Gil worked for the City of Berkeley California for 14 years, was Director of Planning in Portland Oregon for 9 years, and worked and consulted for the City of San Francisco lastly as the Director of Citywide Planning. He also has an abiding passion for educational advancement of planning and was a Loeb Scholar at Harvard University. He has the unique experience of working in the four big cities in Cascadia “where land and sea converges” and described the issues facing San Francisco in terms of housing affordability and access as the harbinger of what could occur in Vancouver.

Describing the years of  Director of Planning Ray Spaxman’s leadership and that of  Co-Directors of Planning Larry Beasley and Ann McAfee as the decades of “big thinking” in the planning department, Gil noted that Vancouver’s big picture may seem fuzzy, but it is a moment in time to talk about the global impacts of climate change and the transformative global economy. Foresight and imagination are needed to avoid a two class society. Gil described the City of San Francisco where millennials and baby boomers are drawn to the inner core of the city while lower-income people and families left the city. While 70,000 people come to San Francisco annually, 60,000 leave, resulting in a 10,000 annual population increase in a city of 850,000 people.

A new diverse economy supportive of inclusivity and equitable for all people is needed. In the past, traditional city planning and the civic tradition was popular, but now a new alignment is needed to bolster livability, and address the need for social equity. Add to this mix the need to bolster our waterside city against earthquakes and floods, and Gil points out the need for a “four city compact” where San Francisco, Portland, Seattle and Vancouver can discuss and compare urban issues and solutions to common challenges, and the paradigm of inequity.
To create affordable housing, community engagement is needed and trust created with the community. Gil notes in his review Vancouver has the zoned capacity to take growth up to the year 2041, and stresses the importance of dealing with housing as a regional issue. He also mentioned the importance of good city planning for public health, but did not elaborate.

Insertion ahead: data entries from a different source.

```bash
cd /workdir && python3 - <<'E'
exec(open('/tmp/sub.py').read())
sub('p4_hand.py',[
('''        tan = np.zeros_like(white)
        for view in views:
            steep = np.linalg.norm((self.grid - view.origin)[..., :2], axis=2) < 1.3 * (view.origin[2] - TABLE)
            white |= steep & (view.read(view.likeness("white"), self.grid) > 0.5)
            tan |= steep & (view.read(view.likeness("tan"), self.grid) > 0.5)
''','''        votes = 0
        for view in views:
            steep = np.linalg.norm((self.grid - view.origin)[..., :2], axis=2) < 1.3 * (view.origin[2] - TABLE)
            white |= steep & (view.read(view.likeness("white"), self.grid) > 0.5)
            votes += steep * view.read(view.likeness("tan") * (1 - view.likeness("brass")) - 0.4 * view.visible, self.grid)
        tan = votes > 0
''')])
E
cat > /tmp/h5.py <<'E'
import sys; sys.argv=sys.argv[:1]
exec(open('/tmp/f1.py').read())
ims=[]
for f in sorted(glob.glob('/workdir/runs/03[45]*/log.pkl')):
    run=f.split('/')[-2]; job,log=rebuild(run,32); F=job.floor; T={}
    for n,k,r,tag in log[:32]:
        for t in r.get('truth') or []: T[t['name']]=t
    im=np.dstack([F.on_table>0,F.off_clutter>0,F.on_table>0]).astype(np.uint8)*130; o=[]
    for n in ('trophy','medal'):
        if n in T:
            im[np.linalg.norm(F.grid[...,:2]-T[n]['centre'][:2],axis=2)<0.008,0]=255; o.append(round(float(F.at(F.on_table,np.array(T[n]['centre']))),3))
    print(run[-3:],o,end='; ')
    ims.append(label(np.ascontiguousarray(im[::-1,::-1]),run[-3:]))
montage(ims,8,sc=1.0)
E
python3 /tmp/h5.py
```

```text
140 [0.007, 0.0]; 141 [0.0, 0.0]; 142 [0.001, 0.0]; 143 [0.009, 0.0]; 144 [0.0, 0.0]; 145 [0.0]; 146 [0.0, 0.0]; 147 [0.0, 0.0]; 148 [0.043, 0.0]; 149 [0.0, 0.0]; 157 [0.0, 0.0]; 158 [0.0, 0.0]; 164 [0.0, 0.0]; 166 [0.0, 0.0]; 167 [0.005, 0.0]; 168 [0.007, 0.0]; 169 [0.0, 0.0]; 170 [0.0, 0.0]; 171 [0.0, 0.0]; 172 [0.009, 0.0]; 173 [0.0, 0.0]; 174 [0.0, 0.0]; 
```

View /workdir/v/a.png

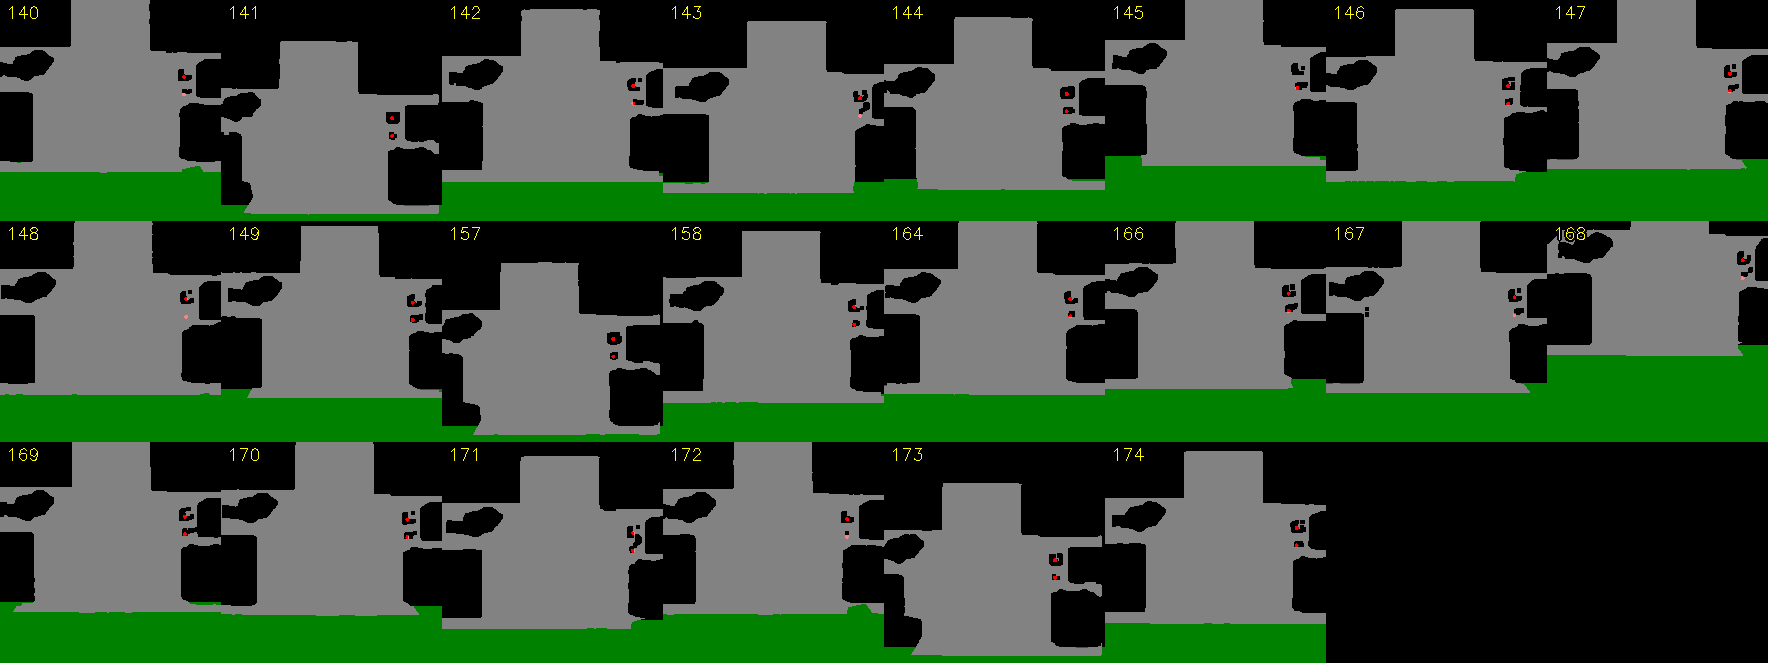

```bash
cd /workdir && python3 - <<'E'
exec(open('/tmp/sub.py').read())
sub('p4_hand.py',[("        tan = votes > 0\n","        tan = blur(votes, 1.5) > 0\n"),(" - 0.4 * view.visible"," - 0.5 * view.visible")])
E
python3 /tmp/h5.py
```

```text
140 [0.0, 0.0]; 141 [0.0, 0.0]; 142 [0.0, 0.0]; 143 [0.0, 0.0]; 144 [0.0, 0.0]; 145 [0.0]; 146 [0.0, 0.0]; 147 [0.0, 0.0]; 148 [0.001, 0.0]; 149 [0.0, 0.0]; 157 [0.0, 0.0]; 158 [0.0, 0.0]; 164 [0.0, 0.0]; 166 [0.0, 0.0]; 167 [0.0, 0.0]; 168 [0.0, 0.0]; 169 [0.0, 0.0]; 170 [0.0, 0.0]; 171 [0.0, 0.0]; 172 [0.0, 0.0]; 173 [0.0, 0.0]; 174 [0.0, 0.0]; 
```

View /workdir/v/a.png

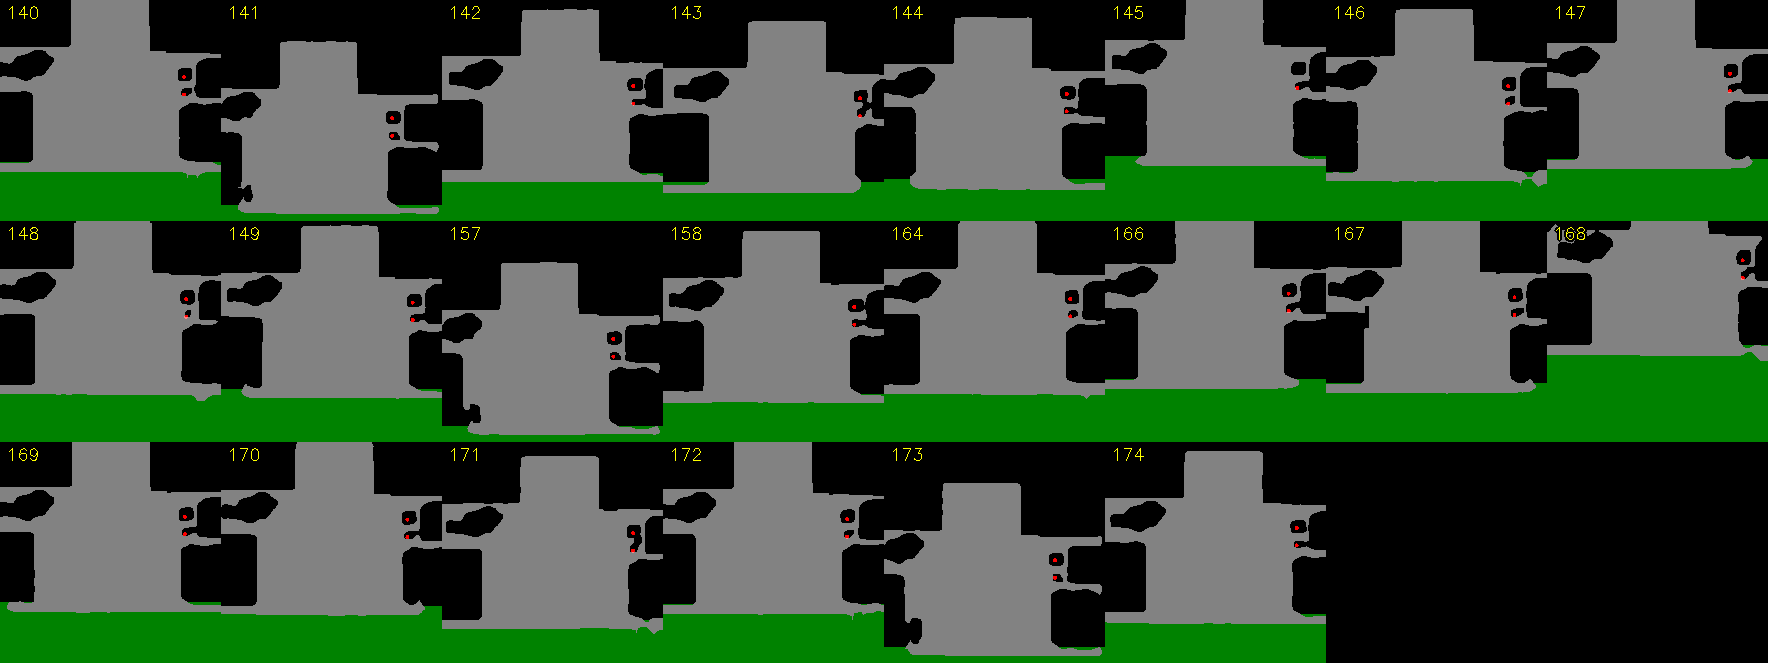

The rapid pace of development in Vancouver means that there needs to be staff empowerment and mentoring for planning staff to problem solve. Gil proposes revisiting the area plans to assess what worked, and what didn’t work. He identifies the need to be proactive, re-evaluate the effectiveness of layered by-laws, and bridge the generational gap, where there are new attitudes about density, development, lifestyle and transit. Couple this with a look at whether community amenity contributions from development are going to their best use, and how sustainability goals can be best achieved.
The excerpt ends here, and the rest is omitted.